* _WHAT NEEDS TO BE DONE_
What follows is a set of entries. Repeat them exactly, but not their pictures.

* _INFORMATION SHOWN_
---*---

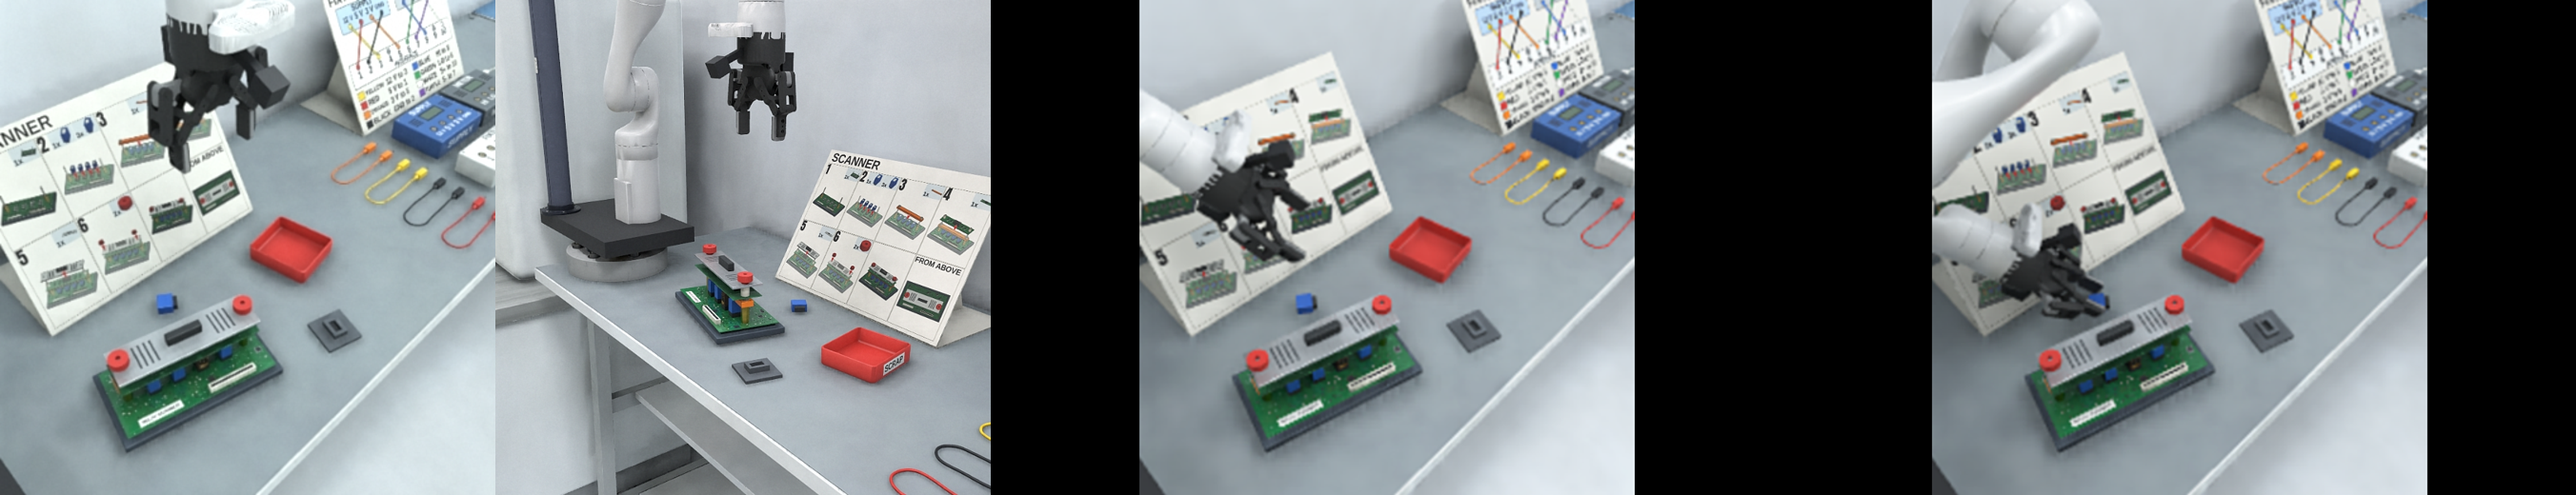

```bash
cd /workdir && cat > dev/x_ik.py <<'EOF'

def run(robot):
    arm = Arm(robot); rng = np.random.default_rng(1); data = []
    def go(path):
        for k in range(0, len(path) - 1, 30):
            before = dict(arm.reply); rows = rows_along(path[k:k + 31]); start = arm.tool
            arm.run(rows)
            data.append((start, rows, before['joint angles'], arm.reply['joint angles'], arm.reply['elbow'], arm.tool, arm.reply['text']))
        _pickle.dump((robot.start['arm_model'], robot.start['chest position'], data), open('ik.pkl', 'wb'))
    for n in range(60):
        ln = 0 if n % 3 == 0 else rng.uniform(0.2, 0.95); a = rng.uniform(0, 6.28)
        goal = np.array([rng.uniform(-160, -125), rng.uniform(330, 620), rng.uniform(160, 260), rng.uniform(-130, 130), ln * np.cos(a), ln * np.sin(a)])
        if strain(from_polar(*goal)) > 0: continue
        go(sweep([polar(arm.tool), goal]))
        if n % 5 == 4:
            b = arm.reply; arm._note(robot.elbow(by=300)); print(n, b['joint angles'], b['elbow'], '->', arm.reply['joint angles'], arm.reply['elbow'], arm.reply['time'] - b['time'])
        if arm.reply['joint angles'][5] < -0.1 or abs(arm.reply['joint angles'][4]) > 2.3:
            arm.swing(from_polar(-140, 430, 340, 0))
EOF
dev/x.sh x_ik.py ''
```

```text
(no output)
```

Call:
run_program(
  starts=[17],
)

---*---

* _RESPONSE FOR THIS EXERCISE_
```bash
cd /workdir && cat > dev/x_ik.py <<'EOF'

def run(robot):
    arm = Arm(robot); rng = np.random.default_rng(1); data = []
    def go(path):
        for k in range(0, len(path) - 1, 30):
            before = dict(arm.reply); rows = rows_along(path[k:k + 31]); start = arm.tool
            arm.run(rows)
            data.append((start, rows, before['joint angles'], arm.reply['joint angles'], arm.reply['elbow'], arm.tool, arm.reply['text']))
        _pickle.dump((robot.start['arm_model'], robot.start['chest position'], data), open('ik.pkl', 'wb'))
    for n in range(60):
        ln = 0 if n % 3 == 0 else rng.uniform(0.2, 0.95); a = rng.uniform(0, 6.28)
        goal = np.array([rng.uniform(-160, -125), rng.uniform(330, 620), rng.uniform(160, 260), rng.uniform(-130, 130), ln * np.cos(a), ln * np.sin(a)])
        if strain(from_polar(*goal)) > 0: continue
        go(sweep([polar(arm.tool), goal]))
        if n % 5 == 4:
            b = arm.reply; arm._note(robot.elbow(by=300)); print(n, b['joint angles'], b['elbow'], '->', arm.reply['joint angles'], arm.reply['elbow'], arm.reply['time'] - b['time'])
        if arm.reply['joint angles'][5] < -0.1 or abs(arm.reply['joint angles'][4]) > 2.3:
            arm.swing(from_polar(-140, 430, 340, 0))
EOF
dev/x.sh x_ik.py ''
```

```text
(no output)
```

Call:
run_program(
  starts=[17],
)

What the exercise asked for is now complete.